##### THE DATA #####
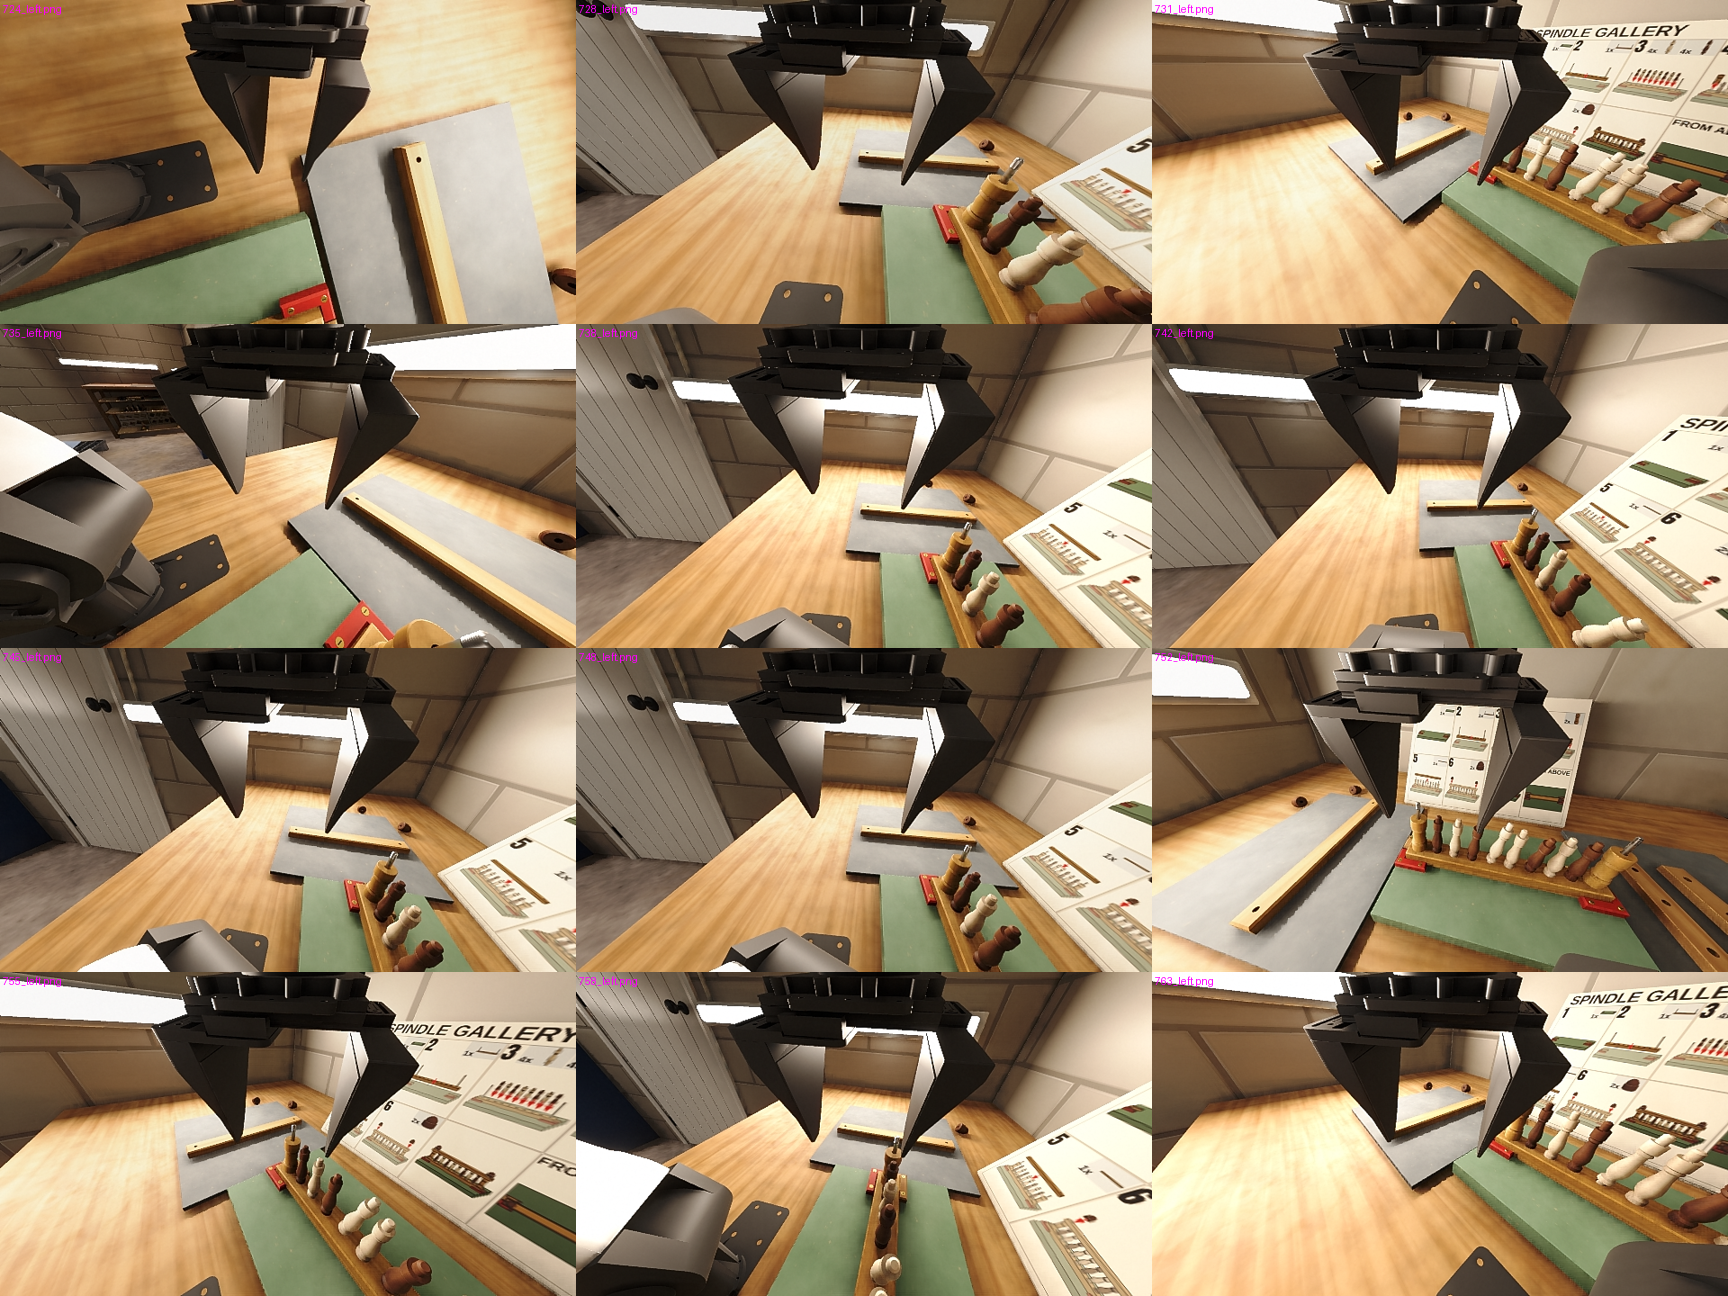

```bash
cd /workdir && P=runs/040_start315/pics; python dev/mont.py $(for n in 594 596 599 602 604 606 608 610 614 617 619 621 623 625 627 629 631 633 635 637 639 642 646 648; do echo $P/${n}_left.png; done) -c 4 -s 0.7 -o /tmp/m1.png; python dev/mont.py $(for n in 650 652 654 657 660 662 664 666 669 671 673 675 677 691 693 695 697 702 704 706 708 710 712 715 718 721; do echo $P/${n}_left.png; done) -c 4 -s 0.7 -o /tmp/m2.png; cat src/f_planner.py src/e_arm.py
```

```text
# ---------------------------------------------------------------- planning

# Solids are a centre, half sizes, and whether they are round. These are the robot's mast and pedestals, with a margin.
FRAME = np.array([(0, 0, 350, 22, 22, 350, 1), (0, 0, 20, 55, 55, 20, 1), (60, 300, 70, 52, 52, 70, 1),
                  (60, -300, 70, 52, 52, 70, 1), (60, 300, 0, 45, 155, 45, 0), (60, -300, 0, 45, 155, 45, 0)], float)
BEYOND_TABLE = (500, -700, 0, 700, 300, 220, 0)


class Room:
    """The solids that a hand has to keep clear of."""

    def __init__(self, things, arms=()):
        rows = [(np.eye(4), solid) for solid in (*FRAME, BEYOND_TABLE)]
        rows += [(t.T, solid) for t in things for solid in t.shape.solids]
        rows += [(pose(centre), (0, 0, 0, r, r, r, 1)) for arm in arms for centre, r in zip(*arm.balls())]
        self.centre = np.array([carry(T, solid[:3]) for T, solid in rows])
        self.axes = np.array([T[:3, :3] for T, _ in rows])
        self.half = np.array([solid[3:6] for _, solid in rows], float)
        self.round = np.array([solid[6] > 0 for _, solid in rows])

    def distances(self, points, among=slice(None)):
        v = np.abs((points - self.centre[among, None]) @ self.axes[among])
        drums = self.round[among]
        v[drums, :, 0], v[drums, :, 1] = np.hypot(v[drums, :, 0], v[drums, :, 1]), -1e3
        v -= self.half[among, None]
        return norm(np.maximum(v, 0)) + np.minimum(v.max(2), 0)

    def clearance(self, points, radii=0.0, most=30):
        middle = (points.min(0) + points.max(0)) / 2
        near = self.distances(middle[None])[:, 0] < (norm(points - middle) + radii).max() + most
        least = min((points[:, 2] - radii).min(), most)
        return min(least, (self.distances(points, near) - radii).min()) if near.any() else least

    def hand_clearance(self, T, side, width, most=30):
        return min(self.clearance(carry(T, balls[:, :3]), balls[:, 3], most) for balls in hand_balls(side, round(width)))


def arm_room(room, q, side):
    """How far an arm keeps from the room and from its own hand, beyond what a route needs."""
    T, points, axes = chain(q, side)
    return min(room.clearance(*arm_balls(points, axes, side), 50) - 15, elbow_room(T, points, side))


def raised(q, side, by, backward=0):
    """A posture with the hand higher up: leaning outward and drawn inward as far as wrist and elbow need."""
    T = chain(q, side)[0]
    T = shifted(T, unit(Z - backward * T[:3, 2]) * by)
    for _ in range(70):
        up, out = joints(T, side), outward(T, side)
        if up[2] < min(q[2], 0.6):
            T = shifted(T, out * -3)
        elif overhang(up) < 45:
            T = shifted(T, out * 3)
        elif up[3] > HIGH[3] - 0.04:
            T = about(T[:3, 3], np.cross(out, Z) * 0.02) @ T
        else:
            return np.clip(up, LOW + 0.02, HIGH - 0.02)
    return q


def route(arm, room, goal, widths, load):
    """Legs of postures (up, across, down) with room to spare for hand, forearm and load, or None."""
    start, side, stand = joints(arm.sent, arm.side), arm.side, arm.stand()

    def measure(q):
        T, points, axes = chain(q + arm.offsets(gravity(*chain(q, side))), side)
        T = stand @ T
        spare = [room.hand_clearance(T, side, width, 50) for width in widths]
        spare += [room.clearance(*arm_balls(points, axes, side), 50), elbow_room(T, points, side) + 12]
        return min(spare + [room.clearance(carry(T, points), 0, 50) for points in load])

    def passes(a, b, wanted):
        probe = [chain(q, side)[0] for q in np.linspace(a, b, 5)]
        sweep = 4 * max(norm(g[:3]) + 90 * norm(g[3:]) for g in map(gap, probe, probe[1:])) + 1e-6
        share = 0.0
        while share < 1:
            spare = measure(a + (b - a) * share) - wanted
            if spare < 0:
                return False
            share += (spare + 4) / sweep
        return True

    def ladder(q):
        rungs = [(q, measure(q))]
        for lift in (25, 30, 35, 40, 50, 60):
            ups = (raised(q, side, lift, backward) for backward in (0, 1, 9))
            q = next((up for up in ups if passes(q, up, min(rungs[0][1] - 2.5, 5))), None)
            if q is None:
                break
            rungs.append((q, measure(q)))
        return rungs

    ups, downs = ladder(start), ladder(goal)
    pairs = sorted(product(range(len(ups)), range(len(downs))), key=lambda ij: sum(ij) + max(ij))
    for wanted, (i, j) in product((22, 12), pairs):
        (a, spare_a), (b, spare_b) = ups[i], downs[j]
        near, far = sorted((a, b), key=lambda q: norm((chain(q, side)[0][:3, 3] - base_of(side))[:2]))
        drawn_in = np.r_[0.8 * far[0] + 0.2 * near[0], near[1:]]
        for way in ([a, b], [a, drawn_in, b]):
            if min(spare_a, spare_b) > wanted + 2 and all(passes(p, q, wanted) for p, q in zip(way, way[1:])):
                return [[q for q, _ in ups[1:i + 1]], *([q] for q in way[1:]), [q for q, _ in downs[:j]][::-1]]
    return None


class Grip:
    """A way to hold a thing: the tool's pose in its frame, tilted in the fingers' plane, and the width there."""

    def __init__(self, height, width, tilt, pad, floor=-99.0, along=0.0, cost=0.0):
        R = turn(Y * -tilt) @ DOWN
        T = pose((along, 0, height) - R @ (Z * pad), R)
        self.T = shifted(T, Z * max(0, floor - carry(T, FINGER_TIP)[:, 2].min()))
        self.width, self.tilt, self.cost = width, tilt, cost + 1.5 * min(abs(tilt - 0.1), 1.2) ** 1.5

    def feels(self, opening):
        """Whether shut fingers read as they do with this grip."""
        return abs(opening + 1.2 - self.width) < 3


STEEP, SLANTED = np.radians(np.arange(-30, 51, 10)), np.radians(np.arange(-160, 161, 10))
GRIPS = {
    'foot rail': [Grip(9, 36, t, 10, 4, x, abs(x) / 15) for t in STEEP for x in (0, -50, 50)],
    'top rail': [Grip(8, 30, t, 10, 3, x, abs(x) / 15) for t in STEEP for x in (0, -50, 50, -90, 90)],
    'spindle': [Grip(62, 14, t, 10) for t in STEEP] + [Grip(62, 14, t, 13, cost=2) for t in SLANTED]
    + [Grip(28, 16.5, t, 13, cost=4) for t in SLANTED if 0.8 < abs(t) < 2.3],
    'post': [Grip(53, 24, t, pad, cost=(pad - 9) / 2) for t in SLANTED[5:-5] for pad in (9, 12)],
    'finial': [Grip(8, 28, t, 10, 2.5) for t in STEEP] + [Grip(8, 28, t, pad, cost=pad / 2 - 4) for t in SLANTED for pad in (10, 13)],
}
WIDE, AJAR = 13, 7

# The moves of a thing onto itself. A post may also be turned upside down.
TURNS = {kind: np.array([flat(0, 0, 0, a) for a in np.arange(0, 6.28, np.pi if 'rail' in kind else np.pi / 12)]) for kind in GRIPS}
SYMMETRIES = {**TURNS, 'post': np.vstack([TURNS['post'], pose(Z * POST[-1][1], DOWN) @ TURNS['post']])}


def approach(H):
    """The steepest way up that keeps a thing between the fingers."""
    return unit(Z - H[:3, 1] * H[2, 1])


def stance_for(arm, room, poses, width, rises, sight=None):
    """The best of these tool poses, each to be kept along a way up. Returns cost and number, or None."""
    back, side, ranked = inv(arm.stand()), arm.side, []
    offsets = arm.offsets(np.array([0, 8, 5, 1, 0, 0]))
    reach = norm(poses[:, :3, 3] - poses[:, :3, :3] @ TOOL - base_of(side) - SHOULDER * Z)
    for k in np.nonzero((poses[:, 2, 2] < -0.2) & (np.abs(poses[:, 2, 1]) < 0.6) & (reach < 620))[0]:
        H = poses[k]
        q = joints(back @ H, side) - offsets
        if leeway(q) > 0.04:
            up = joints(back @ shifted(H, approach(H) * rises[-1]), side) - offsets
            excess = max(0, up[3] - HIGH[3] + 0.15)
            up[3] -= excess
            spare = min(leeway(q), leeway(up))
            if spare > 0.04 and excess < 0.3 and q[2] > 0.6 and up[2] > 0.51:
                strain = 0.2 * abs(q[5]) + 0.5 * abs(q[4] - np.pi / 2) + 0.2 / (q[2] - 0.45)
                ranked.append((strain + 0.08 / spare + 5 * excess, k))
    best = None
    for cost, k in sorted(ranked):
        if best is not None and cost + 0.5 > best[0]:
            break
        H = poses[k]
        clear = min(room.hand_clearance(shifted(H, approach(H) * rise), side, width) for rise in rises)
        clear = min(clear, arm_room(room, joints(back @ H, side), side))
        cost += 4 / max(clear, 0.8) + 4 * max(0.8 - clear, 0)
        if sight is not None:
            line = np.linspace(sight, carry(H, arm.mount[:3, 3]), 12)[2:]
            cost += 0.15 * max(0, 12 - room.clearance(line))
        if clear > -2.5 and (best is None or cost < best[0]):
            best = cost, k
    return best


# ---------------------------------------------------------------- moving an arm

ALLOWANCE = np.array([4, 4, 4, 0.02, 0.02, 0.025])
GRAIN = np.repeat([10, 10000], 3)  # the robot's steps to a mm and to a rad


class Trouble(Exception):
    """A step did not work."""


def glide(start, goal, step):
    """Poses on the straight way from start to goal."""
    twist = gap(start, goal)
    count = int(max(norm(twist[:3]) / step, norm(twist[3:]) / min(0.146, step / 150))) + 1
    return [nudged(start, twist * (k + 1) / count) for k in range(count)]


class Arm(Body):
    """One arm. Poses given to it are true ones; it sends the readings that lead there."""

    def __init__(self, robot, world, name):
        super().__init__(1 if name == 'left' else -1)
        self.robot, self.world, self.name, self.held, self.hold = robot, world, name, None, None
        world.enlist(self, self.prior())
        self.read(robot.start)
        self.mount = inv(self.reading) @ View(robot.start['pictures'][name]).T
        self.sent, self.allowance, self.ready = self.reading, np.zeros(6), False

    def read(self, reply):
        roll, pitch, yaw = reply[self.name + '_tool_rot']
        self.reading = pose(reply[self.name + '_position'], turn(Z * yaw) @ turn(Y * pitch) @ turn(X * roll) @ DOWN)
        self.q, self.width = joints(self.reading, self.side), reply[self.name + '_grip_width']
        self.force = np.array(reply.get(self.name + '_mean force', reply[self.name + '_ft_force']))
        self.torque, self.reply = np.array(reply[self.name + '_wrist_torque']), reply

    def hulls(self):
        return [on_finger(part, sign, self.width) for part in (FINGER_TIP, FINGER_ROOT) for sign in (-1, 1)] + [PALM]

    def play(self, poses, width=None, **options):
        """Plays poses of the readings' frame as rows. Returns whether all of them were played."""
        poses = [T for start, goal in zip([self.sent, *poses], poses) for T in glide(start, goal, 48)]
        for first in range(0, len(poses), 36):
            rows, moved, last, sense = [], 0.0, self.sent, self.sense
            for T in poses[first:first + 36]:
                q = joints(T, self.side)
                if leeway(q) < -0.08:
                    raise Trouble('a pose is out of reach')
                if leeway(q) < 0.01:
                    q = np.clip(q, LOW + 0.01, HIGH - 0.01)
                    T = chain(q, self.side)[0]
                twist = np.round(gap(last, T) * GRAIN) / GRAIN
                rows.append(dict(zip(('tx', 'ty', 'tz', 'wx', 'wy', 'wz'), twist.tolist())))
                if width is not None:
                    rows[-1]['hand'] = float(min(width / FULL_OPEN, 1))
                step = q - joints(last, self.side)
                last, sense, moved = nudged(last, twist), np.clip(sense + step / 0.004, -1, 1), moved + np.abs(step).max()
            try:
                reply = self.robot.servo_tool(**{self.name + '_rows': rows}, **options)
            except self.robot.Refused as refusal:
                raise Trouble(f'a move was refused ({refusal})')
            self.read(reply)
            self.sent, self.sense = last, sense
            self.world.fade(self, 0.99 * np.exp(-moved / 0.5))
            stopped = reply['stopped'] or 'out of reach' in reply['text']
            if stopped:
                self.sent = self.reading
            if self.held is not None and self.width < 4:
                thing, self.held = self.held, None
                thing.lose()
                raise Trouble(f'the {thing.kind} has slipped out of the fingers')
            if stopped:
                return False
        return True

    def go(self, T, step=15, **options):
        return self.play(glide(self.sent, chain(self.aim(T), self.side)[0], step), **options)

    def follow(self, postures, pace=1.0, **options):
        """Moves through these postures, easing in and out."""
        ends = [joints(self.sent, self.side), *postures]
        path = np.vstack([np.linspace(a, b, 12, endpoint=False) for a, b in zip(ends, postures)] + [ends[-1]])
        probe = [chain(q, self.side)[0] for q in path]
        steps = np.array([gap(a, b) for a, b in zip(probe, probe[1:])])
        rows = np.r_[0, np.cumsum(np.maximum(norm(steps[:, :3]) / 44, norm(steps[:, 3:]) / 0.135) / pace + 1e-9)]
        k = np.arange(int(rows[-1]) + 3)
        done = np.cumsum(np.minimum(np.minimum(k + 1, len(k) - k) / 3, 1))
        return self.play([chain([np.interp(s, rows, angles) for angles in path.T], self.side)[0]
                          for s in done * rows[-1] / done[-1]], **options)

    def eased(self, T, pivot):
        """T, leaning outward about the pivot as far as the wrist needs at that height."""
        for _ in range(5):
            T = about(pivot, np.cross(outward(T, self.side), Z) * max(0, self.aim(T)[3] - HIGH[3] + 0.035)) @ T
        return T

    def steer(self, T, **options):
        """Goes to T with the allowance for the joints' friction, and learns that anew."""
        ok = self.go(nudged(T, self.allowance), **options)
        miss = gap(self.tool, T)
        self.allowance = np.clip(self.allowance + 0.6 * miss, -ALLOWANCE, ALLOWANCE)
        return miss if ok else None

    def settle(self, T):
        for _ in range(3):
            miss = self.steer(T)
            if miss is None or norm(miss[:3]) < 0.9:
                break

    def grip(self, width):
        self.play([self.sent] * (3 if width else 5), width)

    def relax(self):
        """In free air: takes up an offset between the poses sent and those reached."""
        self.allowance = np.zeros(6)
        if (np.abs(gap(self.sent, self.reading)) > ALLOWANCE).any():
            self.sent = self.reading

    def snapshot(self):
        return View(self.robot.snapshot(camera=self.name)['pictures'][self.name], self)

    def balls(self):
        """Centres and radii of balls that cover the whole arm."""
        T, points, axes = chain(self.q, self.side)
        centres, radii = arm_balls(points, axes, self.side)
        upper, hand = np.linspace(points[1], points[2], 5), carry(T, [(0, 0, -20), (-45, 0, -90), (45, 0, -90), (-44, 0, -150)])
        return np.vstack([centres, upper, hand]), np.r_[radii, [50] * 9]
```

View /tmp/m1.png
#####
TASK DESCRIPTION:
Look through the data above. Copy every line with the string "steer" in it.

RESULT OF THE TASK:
    def steer(self, T, **options):
            miss = self.steer(T)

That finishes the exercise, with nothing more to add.